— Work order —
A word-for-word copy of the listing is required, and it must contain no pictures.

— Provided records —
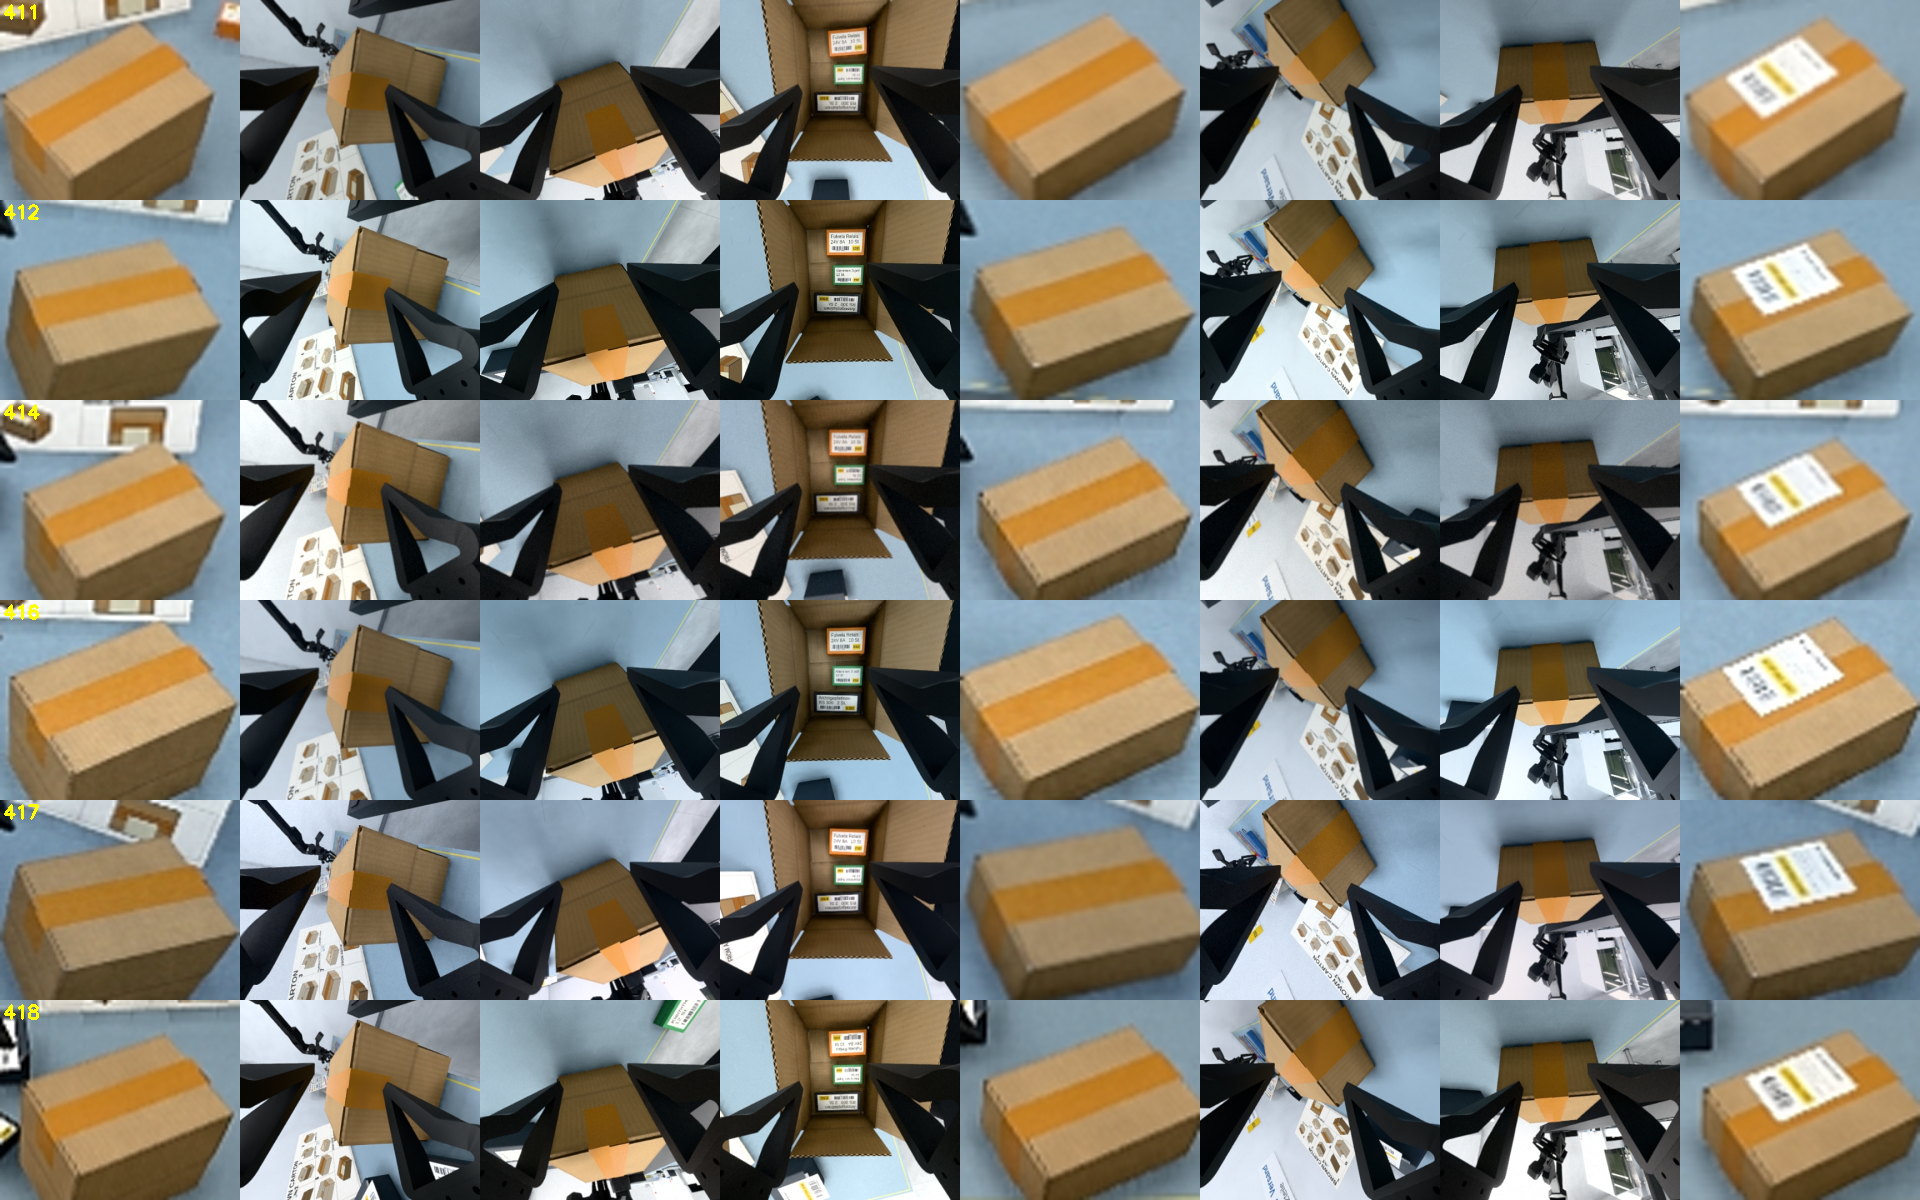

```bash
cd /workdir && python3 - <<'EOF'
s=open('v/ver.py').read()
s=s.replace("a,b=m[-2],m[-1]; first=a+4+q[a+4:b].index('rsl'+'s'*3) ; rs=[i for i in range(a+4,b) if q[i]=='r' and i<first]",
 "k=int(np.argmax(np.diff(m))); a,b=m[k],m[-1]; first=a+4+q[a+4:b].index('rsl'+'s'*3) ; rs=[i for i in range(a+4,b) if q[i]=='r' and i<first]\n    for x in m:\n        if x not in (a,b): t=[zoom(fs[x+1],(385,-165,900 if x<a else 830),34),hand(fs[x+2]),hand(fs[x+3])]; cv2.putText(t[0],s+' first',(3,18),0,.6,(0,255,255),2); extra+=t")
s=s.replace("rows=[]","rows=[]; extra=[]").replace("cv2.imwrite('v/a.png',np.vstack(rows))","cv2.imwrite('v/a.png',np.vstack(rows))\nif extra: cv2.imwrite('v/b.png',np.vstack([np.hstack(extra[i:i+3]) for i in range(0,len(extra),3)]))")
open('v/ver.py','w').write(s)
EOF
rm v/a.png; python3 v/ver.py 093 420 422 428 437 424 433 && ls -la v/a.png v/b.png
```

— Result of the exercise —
```bash
cd /workdir && python3 - <<'EOF'
s=open('v/ver.py').read()
s=s.replace("a,b=m[-2],m[-1]; first=a+4+q[a+4:b].index('rsl'+'s'*3) ; rs=[i for i in range(a+4,b) if q[i]=='r' and i<first]",
 "k=int(np.argmax(np.diff(m))); a,b=m[k],m[-1]; first=a+4+q[a+4:b].index('rsl'+'s'*3) ; rs=[i for i in range(a+4,b) if q[i]=='r' and i<first]\n    for x in m:\n        if x not in (a,b): t=[zoom(fs[x+1],(385,-165,900 if x<a else 830),34),hand(fs[x+2]),hand(fs[x+3])]; cv2.putText(t[0],s+' first',(3,18),0,.6,(0,255,255),2); extra+=t")
s=s.replace("rows=[]","rows=[]; extra=[]").replace("cv2.imwrite('v/a.png',np.vstack(rows))","cv2.imwrite('v/a.png',np.vstack(rows))\nif extra: cv2.imwrite('v/b.png',np.vstack([np.hstack(extra[i:i+3]) for i in range(0,len(extra),3)]))")
open('v/ver.py','w').write(s)
EOF
rm v/a.png; python3 v/ver.py 093 420 422 428 437 424 433 && ls -la v/a.png v/b.png
```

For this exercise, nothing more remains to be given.